Artist Info - Claire Blitz - David Richard Gallery | New York

Claire Blitz

ARTWORK     EXHIBITS     NEWS/PRESS     CV/BIO    

Biography:

CLAIRE BLITZ BIOGRAPHY

1910-1998

Claire Blitz's life work showed a fascinating progression through time.  As a young woman in New York City, she designed textiles at Countess Mara, and worked in batik, while painting early abstractions in oil.  Later series in acrylic, painted in Washington D.C., include an Op Art Circle series, a Planetary series, (influenced by the moon walks of the day), and an enigmatic Egyptian series, often on shaped canvases. 

Blitz's exhibitions include the U.S. State Department and Congressional Offices, Baltimore Museum of Art, Decordova Museum, Howard University, National Institute of Health, Copley Society of Boston, Cosmos and Arts Clubs of Washington, the Austrian Embassy, and the Office of the District of Columbia Commissioner of the Arts.

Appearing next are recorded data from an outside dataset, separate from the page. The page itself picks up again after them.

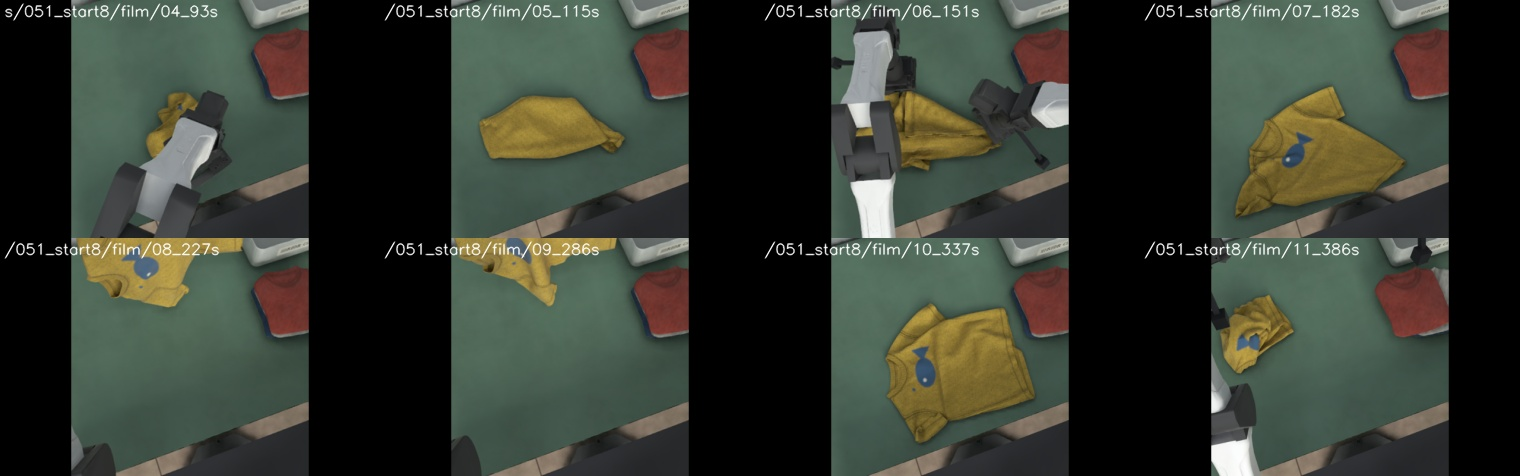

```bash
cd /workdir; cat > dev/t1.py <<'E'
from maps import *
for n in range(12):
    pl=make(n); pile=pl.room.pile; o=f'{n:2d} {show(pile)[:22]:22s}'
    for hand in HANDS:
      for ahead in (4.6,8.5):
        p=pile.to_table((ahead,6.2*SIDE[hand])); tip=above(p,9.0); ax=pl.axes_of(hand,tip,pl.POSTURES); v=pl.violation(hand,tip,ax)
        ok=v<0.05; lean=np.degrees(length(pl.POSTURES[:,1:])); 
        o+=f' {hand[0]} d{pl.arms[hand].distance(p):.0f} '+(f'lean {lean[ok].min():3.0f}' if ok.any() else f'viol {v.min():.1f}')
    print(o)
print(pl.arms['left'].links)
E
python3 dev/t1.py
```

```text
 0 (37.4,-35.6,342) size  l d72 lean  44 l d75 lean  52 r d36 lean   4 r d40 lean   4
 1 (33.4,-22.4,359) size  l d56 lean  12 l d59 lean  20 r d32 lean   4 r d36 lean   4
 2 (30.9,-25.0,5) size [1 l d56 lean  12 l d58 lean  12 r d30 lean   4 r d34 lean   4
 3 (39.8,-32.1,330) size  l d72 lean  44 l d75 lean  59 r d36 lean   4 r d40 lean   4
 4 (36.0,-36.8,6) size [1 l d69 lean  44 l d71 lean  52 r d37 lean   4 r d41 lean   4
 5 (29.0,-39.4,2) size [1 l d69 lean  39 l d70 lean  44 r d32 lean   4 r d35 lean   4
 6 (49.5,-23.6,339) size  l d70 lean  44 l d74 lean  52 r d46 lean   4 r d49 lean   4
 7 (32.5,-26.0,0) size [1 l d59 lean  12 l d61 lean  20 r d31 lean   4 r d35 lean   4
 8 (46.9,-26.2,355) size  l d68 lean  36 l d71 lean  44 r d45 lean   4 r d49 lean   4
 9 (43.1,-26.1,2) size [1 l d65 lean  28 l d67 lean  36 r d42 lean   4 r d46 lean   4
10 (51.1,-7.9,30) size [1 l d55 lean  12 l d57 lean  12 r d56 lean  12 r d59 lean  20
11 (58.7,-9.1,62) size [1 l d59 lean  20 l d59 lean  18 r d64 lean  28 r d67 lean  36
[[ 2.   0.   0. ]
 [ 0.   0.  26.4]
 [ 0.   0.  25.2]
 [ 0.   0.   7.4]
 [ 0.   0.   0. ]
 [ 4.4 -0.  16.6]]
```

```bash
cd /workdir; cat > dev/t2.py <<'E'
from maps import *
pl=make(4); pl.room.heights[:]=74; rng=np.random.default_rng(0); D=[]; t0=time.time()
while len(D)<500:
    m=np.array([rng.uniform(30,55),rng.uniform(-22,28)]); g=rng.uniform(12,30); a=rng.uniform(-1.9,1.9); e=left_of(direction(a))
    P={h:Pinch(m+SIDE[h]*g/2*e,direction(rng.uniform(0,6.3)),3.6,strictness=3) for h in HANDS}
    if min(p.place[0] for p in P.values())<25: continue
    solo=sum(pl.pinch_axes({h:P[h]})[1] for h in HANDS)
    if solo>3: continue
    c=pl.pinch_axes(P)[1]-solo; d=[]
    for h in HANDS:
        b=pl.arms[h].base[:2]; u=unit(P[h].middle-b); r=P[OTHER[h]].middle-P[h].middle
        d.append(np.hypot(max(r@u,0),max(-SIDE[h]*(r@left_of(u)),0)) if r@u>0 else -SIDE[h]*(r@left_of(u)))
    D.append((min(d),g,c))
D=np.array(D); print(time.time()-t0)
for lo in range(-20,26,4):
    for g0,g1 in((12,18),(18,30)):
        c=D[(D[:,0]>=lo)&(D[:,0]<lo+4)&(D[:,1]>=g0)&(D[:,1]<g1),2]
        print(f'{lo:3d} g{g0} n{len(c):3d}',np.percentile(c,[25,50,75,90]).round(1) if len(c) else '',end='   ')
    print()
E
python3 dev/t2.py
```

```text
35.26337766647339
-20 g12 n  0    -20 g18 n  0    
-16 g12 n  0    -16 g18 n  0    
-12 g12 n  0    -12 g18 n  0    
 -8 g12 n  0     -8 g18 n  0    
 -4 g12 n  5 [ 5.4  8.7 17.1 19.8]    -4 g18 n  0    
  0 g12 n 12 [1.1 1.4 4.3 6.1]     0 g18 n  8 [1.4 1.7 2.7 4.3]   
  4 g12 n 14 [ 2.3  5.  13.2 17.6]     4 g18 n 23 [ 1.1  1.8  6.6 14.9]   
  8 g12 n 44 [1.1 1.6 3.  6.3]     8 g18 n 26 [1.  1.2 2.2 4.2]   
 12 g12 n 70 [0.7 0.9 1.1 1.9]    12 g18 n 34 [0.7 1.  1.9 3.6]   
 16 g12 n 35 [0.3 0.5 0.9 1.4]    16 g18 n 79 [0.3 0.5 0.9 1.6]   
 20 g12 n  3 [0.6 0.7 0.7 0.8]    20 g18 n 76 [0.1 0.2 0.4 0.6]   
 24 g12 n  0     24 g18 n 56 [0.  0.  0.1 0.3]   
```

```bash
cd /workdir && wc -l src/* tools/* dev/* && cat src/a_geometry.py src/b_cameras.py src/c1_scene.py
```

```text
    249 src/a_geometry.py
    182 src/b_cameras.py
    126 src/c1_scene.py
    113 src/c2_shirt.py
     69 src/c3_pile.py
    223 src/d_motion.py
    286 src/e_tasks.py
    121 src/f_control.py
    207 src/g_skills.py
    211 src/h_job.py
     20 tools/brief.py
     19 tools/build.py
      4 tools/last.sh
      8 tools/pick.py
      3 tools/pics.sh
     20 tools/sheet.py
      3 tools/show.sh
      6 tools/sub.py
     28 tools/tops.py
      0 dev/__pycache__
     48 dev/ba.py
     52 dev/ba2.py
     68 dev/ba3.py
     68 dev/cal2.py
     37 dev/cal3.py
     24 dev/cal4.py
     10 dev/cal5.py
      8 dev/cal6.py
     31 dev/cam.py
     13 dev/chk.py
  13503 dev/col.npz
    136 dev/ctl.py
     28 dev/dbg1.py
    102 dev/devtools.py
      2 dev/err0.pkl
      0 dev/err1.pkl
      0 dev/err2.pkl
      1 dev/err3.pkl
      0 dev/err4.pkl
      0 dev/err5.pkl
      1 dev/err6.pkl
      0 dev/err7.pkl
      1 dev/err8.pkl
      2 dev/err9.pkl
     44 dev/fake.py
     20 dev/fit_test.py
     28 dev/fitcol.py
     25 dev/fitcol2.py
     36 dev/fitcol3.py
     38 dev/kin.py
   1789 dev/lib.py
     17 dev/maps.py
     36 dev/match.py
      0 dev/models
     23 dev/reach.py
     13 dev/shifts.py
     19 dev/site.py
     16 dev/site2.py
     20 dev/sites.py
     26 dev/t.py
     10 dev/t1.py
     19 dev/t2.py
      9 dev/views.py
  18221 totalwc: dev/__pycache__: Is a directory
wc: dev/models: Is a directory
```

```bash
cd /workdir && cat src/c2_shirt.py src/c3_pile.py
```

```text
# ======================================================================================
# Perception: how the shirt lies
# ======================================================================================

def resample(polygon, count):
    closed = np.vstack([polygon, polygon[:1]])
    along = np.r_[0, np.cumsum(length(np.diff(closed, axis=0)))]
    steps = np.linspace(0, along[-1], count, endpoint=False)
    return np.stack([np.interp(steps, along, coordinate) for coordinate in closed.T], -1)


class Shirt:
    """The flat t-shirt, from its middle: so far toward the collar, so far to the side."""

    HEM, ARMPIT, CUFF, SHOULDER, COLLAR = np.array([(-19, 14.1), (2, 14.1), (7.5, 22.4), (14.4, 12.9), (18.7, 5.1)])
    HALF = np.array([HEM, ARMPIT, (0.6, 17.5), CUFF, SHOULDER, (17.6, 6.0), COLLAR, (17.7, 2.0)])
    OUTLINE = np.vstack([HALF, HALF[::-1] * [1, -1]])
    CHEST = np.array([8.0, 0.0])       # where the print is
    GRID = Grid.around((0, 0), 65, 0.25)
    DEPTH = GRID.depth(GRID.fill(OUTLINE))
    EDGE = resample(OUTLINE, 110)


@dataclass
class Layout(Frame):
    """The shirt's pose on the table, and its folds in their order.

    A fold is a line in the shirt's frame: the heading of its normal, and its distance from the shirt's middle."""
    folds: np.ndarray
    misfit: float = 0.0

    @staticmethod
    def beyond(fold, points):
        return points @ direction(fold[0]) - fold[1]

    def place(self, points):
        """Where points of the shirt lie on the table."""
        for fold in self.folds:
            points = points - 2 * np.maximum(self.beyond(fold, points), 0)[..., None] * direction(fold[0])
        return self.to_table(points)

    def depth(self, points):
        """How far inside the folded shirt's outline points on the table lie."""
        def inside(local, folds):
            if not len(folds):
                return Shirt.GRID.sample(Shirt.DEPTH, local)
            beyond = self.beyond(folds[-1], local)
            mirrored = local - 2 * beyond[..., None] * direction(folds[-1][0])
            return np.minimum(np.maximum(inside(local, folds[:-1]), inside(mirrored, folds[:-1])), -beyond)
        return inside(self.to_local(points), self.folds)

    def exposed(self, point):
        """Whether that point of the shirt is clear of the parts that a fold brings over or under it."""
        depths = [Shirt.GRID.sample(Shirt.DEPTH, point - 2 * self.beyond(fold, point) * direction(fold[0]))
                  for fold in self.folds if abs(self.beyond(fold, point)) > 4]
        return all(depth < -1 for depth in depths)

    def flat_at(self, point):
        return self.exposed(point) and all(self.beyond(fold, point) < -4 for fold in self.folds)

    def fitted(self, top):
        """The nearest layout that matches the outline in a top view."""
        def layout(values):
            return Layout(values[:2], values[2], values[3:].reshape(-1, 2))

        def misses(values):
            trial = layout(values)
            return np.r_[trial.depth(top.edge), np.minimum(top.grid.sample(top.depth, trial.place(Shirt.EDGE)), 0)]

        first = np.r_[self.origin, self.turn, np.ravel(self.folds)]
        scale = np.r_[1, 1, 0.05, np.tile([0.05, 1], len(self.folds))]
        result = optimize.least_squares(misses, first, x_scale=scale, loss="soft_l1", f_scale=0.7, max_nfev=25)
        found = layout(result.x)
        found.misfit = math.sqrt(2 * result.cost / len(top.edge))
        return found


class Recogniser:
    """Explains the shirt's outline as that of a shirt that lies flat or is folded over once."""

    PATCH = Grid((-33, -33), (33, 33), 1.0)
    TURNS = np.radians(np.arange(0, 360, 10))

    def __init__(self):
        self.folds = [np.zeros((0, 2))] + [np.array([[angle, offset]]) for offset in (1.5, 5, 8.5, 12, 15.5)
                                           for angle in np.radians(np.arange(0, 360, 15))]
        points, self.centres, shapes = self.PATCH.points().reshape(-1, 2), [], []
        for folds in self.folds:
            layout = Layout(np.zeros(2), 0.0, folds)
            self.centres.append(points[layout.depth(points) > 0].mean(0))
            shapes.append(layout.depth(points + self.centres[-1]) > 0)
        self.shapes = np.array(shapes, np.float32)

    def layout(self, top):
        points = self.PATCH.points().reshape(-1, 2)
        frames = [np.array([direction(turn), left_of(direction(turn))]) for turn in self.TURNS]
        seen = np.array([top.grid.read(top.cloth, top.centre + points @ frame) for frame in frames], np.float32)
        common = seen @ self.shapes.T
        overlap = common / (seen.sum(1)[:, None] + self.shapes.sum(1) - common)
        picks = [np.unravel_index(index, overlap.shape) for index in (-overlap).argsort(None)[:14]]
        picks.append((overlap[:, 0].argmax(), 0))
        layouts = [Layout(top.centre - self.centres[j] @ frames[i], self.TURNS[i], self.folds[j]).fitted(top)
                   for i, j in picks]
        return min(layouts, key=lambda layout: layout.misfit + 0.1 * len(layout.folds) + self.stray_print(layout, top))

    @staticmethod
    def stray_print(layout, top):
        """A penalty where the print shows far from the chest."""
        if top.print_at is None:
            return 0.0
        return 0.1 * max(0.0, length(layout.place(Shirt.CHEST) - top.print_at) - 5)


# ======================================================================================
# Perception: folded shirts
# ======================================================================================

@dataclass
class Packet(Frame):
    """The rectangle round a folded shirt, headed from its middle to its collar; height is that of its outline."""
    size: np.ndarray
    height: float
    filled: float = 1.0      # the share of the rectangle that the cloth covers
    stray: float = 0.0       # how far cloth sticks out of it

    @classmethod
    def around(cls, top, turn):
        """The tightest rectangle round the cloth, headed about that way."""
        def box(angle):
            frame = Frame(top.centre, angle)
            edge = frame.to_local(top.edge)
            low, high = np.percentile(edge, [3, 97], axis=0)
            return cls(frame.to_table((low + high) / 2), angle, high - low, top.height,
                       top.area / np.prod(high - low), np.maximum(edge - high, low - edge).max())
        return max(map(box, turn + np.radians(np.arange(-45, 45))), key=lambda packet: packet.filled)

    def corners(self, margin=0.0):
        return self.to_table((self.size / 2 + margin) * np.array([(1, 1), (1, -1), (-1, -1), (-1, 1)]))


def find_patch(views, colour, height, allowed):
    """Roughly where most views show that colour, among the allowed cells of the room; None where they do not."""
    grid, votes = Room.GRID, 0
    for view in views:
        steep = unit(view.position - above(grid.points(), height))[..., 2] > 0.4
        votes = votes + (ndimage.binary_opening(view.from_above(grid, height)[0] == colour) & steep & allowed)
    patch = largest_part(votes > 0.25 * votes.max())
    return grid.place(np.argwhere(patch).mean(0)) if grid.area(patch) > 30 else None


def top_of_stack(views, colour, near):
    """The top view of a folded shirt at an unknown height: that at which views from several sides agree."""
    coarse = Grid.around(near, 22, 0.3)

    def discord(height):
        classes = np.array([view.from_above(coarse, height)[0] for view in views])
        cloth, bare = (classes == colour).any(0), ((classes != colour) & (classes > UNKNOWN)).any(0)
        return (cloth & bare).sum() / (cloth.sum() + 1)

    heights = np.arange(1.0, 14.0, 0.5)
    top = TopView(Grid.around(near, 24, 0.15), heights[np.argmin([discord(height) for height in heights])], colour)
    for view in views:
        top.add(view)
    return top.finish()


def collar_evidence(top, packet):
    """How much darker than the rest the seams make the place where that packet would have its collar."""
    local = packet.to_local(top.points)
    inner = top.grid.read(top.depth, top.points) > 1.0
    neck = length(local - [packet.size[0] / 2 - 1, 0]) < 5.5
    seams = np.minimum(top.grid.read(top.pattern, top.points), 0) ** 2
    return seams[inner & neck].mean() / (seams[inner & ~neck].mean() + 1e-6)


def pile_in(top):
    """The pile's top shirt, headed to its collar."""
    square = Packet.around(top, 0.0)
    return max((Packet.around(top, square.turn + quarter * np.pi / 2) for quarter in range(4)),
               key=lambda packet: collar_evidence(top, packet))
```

Claire Blitz was born in Russia in 1910, and came to New York as a young girl.  She was active in the New York Art Student's League and the WPA Era in the 30's.  She received a Guggenheim Foundation Scholarship from the New York School of Applied Design for Women.  She studied at Hunter College, and later on, she would receive a Bachelor of Arts degree in Art History from George Washington University in D.C.  Blitz also studied painting at the American University in Washington.

At the same time Claire managed to raise two families.  She married the photographer Sam Brody in N.Y., and had two children, Mady and Julian, both of whom had their portraits painted by the famed painter Alice Neel.  Claire moved to LA and worked in an aircraft plant in support of the war effort, and then returned to N.Y.  She divorced Brody, and married Murray Blitz, an engineer, with whom she had three children, Marc, Valerie, and Ava, all born and raised in Washington D.C., where Murray worked.  Claire also lived in New Mexico and Arizona.  She died in California in 1998.

Claire Blitz's paintings show an exciting personal, autobiographical, and universal growth, at a time when women artists did not receive their due.